In the short time required for Billy to strike a second match Seyd’s mind registered an astonishing number of impressions. A hoarse yell, a sudden scurry of departing hoofs, and Billy’s hysterical profanity formed merely the background of a sequence that flashed back over the events of the day. The scraps of muleteers’ talk the night before, the runaway, and other minor delays, the drivers’ refusal to camp on the rim, their insistence that he and Billy should take the lead, all fused in a belief which he expressed as the second match flaring up showed the trail empty of life between themselves and the next turn.

“It’s a frame-up! They knew of the slide. They had it fixed to run us off in the dark.”

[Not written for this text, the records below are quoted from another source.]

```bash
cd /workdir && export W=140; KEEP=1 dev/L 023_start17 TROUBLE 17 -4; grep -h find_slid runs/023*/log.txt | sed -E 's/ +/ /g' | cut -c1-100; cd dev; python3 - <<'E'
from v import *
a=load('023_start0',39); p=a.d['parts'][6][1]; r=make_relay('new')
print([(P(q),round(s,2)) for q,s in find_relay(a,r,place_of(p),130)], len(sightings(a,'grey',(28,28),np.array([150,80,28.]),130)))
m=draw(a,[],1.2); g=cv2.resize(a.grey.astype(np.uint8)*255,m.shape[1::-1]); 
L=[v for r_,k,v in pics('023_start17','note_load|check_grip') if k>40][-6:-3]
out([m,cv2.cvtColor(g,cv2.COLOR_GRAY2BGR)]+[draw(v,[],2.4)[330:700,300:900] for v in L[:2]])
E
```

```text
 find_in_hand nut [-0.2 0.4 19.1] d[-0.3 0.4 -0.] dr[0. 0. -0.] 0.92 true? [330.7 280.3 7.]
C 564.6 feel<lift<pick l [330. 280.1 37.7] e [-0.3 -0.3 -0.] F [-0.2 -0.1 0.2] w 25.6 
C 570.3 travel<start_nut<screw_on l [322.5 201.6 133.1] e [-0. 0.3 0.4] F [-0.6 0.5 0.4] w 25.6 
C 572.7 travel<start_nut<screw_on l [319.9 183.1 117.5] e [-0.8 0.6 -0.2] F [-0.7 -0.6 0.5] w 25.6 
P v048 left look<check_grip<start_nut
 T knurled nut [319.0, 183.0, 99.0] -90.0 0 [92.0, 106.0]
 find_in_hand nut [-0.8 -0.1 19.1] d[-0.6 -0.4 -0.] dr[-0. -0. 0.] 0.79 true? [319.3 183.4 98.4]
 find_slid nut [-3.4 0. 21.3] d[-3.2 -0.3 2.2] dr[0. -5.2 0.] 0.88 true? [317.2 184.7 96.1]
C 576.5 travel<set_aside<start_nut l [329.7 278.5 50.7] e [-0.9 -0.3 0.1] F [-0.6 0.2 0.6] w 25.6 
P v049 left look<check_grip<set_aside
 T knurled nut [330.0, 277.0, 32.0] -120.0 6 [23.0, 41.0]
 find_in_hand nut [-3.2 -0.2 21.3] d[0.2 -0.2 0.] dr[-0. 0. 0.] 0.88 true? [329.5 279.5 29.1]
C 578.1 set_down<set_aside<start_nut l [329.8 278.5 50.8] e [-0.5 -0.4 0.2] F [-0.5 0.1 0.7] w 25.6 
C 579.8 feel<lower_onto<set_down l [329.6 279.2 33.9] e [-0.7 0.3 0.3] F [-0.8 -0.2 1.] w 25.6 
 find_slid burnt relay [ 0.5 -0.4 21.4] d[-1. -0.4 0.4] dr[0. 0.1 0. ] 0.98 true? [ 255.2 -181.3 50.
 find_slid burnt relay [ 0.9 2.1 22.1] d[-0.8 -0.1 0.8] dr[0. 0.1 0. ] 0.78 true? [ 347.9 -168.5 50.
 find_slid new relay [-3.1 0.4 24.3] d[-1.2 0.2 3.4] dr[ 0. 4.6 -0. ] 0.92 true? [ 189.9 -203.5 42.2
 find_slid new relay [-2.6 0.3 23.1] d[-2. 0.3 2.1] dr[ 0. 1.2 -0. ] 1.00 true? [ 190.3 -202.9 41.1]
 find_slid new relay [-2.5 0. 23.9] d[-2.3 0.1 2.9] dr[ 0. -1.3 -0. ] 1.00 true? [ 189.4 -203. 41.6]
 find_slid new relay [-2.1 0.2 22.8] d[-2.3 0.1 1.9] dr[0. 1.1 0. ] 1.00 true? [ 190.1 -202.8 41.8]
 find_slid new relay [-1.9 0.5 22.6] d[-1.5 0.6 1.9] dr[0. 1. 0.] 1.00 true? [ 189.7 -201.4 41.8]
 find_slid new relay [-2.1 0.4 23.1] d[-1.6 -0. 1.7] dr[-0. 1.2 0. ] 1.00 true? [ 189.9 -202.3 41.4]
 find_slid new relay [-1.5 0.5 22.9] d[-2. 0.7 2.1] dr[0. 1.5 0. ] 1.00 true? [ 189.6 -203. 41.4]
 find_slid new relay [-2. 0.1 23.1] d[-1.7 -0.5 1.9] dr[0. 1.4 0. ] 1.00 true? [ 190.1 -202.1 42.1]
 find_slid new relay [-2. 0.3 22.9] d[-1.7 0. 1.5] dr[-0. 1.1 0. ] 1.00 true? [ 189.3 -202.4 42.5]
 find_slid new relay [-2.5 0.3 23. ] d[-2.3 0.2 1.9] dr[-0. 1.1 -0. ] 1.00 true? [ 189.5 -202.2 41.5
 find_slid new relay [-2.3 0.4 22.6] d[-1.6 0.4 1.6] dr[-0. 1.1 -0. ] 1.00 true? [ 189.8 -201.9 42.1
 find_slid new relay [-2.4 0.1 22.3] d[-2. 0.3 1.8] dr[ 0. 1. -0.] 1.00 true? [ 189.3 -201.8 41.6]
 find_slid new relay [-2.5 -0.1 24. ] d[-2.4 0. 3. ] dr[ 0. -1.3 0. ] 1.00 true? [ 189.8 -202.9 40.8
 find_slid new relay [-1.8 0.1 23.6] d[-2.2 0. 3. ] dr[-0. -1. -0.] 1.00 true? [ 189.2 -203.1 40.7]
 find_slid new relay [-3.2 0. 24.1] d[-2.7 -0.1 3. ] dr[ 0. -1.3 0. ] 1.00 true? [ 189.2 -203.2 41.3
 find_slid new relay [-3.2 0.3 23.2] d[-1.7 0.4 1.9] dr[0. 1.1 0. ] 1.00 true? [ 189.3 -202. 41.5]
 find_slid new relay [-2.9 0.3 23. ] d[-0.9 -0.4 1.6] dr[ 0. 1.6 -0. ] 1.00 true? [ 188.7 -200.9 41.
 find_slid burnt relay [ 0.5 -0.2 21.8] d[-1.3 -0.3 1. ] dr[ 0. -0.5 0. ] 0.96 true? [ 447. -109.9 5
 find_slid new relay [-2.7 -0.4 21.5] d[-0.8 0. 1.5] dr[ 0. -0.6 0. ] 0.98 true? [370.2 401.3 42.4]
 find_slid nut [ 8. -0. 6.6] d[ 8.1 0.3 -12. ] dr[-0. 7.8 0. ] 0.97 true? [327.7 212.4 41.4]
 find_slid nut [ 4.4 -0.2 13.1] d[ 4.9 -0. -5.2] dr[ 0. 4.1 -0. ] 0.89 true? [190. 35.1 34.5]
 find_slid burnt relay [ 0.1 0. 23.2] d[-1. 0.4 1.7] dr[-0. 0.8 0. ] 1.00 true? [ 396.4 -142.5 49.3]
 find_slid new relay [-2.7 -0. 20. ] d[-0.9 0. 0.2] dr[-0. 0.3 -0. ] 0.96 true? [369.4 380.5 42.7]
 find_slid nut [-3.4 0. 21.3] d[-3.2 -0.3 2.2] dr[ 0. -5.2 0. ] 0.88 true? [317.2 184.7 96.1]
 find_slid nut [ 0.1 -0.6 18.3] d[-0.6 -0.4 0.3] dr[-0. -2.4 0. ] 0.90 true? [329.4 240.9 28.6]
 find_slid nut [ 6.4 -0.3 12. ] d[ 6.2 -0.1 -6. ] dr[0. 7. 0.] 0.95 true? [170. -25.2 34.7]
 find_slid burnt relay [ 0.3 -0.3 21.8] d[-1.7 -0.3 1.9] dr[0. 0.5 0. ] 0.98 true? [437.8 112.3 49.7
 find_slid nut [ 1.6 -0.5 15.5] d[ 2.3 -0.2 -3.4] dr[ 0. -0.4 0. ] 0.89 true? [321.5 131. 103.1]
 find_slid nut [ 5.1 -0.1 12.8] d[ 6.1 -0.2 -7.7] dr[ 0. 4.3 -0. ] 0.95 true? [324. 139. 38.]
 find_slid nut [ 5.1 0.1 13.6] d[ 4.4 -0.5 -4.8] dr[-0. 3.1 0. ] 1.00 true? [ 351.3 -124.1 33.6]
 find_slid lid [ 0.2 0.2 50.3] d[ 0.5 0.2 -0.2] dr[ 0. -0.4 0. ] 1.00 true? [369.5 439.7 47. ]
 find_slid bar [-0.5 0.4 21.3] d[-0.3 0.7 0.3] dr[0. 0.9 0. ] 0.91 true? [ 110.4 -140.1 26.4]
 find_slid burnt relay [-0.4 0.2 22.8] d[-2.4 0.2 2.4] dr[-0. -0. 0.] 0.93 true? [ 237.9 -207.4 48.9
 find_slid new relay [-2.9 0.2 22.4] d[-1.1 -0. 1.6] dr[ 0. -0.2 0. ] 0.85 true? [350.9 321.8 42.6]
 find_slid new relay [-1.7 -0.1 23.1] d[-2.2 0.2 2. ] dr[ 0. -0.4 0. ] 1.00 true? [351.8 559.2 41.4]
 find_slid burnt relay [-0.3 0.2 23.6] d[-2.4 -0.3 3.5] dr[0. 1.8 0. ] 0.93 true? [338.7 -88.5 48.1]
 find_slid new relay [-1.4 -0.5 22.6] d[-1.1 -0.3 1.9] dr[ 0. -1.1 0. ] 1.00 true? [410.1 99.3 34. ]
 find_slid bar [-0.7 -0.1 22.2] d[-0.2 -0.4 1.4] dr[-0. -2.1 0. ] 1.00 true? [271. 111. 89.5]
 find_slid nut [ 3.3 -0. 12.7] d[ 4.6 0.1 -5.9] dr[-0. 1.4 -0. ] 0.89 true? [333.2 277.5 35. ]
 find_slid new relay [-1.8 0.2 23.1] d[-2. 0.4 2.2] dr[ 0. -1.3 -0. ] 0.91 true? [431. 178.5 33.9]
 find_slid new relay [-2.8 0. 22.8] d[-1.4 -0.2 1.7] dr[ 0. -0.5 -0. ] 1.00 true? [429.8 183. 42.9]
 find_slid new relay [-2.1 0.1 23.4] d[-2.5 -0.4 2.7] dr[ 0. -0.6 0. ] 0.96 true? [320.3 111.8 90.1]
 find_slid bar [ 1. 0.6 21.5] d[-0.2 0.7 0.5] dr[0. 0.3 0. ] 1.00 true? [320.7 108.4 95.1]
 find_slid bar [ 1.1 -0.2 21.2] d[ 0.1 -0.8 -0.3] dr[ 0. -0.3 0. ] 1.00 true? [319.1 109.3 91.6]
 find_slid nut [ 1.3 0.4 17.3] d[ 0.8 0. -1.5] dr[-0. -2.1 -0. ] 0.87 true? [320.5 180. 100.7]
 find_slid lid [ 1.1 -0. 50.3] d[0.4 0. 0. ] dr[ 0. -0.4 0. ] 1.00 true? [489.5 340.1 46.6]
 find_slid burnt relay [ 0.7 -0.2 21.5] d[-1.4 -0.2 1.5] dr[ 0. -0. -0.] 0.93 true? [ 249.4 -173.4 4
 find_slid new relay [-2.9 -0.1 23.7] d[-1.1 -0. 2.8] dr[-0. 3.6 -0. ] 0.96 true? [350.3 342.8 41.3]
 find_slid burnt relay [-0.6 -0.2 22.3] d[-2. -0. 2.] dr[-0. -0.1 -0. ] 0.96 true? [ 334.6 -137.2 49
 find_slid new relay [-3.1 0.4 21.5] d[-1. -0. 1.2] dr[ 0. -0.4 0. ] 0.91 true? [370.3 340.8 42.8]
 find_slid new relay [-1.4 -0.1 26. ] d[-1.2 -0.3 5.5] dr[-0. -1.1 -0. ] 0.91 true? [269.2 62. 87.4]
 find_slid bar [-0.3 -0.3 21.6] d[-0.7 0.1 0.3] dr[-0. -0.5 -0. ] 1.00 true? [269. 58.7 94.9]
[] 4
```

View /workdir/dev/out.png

“But where are they now?” Billy gazed down into the dark void. “Surely they didn’t all go over.”

“No such luck. The burros bolted back on them, and they just legged it out of the way. Listen!” A scurry of hoofs sounded on the level above. “There they go, and it’s up to us to keep them going. Back your mule up and turn. If we don’t give them the run of their lives we’ll deserve all they tried to give us.”

And run they did. Overtaking the burros just as they began to slow down, Seyd slipped ahead, struck a match close to the tail of the last, and so precipitated the cavalcade once more upon the sweating drivers. Whereafter, they took turns and kept the frightened beasts on a breathless trot up the heartbreaking grades. Under the flare of a match they sometimes caught a glimpse of the muleteers shuffling ahead on a tired run. Occasionally their sobbing breath rose over the scrape of the hoofs. But first one riding, then the other, they hustled them on without mercy till the train opened at last upon the plateau above.